The beauty of this pattern hasn’t surfaced yet. It comes from the ability to do something called programming to the interfaces, or more accurately, programming to the abstraction. I correct myself here because in the ADO.NET model, the abstractions are a set of interfaces, but in other cases as you will see later, they can be abstract classes. Programming to the abstraction means you use the abstract definitions in as many places as you can to define your objects; and refer to the concrete classes only after an instantiation. Take this example:

   // In C#:   IDbConnection conn =    new SqlConnection("{conn str}");   conn.Open();   IDbCommand cmd = conn.CreateCommand();   cmd.CommandText = "myStoredProc";   cmd.CommandType = CommandType.StoredProcedure;   IDataReader reader = cmd.ExecuteReader();   ' In VB:   Dim conn As IDbConnection = _   New SqlConnection("{conn str}")   conn.Open()   Dim cmd As IDbCommand = conn.CreateCommand()   cmd.CommandText = "myStoredProc"   cmd.CommandType = CommandType.StoredProcedure   Dim reader As IDataReader = cmd.ExecuteReader()

As you can see, the preceding code uses a concrete class only once; when instantiating SqlConnection. If I want to use this same code to access a database using OLE DB (or even ODBC), I only need to change SqlConnection to OleDbConnection.

Providers make great wrappers for WCF Proxy Classes because they let you hide all your WCF code from the client developer.

While that’s a great programming style, and certainly one that I encourage, the fact that you still have to change code to swap Providers is a shortcoming. I don’t want to digress too far into ADO.NET so I’ll direct you to look into the ADO.NET DatabaseFactory object to solve this particular problem. With this knowledge of the object design behind ADO.NET fresh in your mind, I’ll shift over to ASP.NET membership.

ASP.NET Membership and Roles

ASP.NET Membership Services is a tremendous time-saver. Microsoft has provided developers (no pun intended) with a great way to set up authentication and authorization quickly. You start by automatically setting up the database using the provided aspnet_regsql utility, and then simply use the Membership and Roles static classes to perform your functionality. For example, to validate a user, given a user name and password, simply call:

   Membership.ValidateUser(username, password)

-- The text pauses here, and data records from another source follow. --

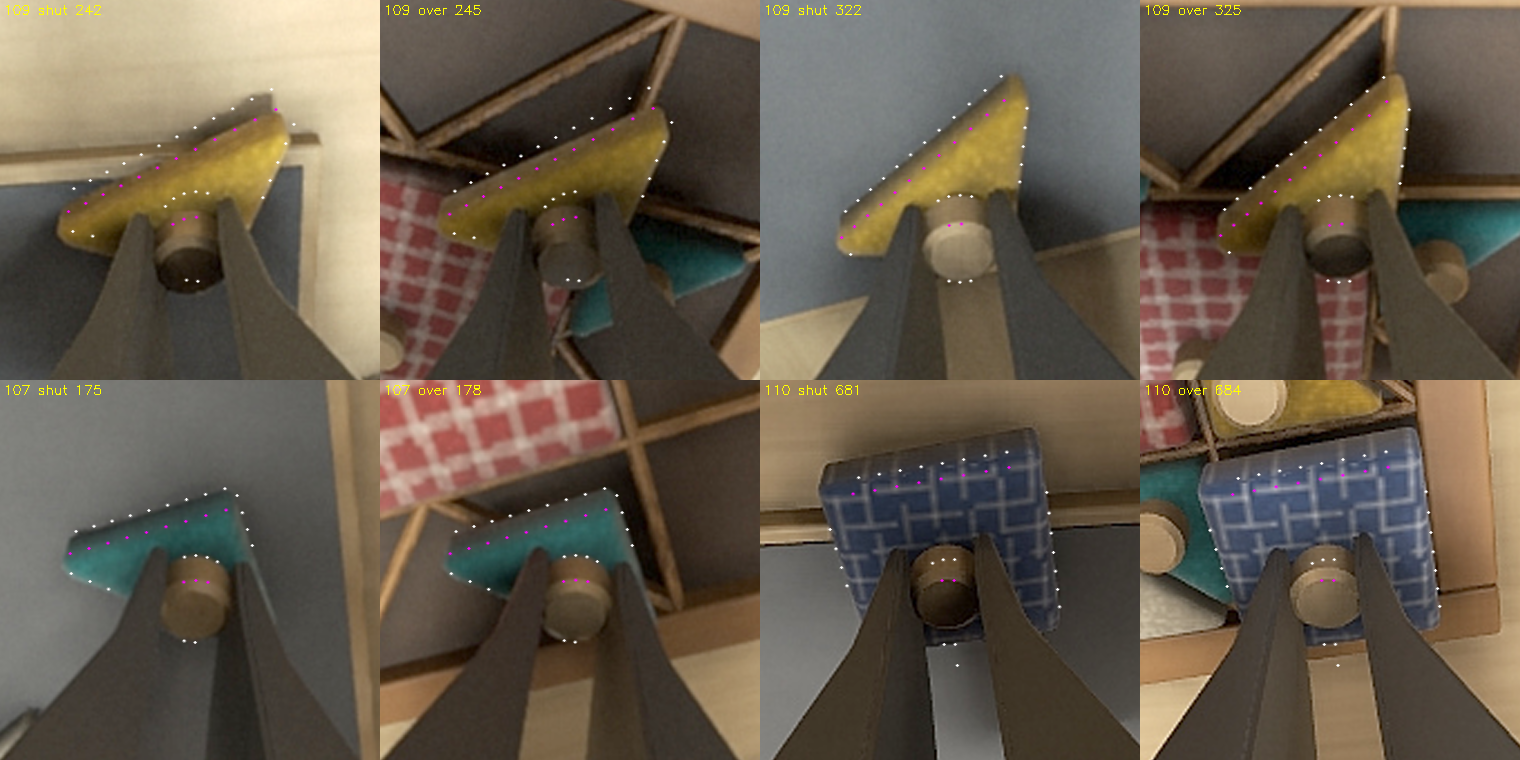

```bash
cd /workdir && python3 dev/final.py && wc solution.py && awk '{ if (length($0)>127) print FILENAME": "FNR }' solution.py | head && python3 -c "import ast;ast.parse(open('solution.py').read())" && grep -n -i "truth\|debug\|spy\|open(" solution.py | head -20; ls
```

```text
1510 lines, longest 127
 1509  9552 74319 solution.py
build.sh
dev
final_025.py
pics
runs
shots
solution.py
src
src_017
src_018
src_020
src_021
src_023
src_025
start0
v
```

The returned Boolean value indicates success or failure. The same applies for many other features, including user creation, role checking, etc. The question (and really the heart of this article) is: How does this command know how to validate users against your database? And that, my friends, is the beauty of the provider model.

When you call the Membership static class methods, you’re actually performing a check to see which provider is currently installed for this particular feature (in this case, membership). You couldn’t use the ValidateUser statement shown above without placing a section in your web.config file (see Listing 1). This configuration section tells the Membership class which specific membership provider to use. A membership provider needs to adhere to a formal contract, which in this case is solidified by inheriting from a class called MembershipProvider. It is the MembershipProvider class that defines methods such as ValidateUser, CreateUser, etc. So even though you see these methods in the Membership static class (or factory class as it is also known), those methods are in fact wrappers, and actually delegate the call to the corresponding method in the installed membership provider. I’ll go through the steps that take place from beginning to end to clear things up, and then I’ll tear it apart and show you how you can use the same model for any feature you want.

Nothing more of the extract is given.